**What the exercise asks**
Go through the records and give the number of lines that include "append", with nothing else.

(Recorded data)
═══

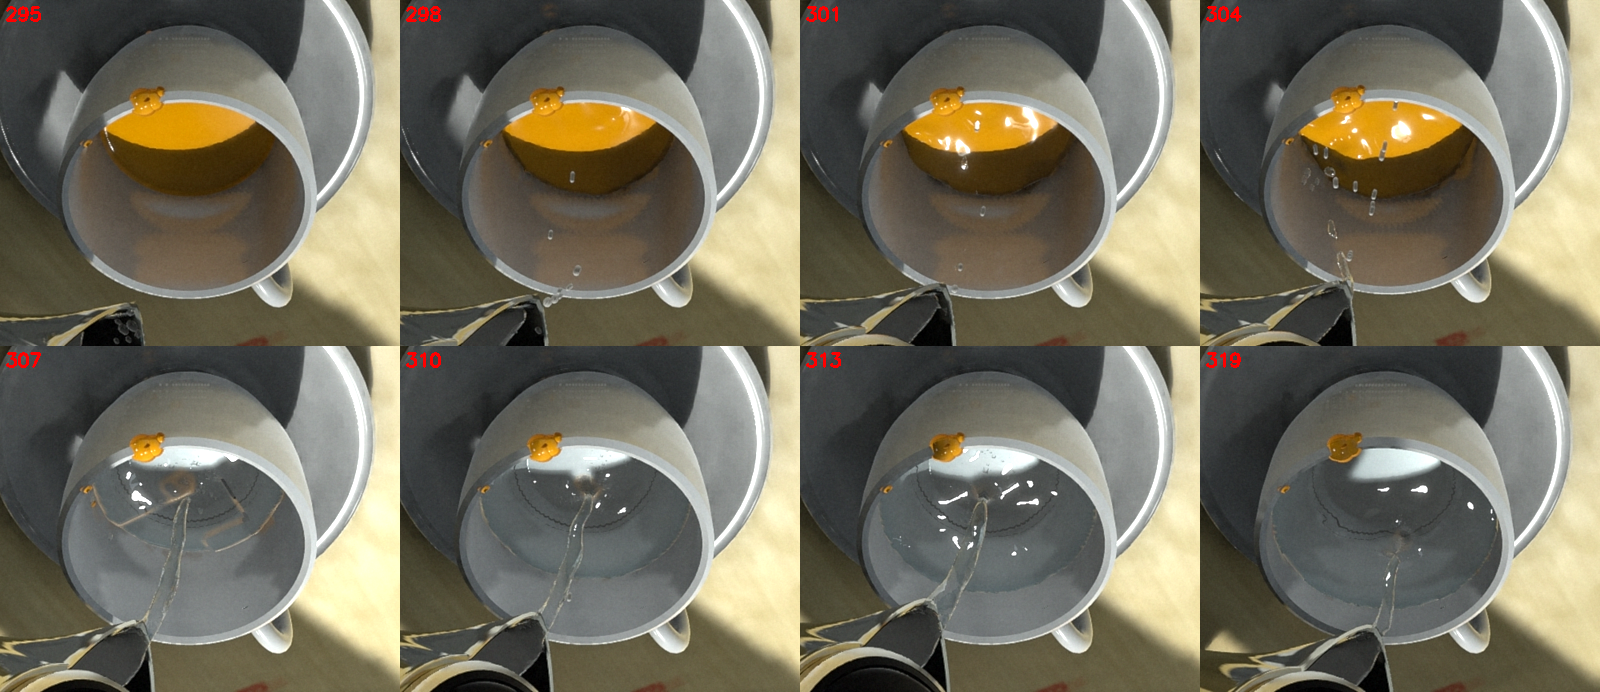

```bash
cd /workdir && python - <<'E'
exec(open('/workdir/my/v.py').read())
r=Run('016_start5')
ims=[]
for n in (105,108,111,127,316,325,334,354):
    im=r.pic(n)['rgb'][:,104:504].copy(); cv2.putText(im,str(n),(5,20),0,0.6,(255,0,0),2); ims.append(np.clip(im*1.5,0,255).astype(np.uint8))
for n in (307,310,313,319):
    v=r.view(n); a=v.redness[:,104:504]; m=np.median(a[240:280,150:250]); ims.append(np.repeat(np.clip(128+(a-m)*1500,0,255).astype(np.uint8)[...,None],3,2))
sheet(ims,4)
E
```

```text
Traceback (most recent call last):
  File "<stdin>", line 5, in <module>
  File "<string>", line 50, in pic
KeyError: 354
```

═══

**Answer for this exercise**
2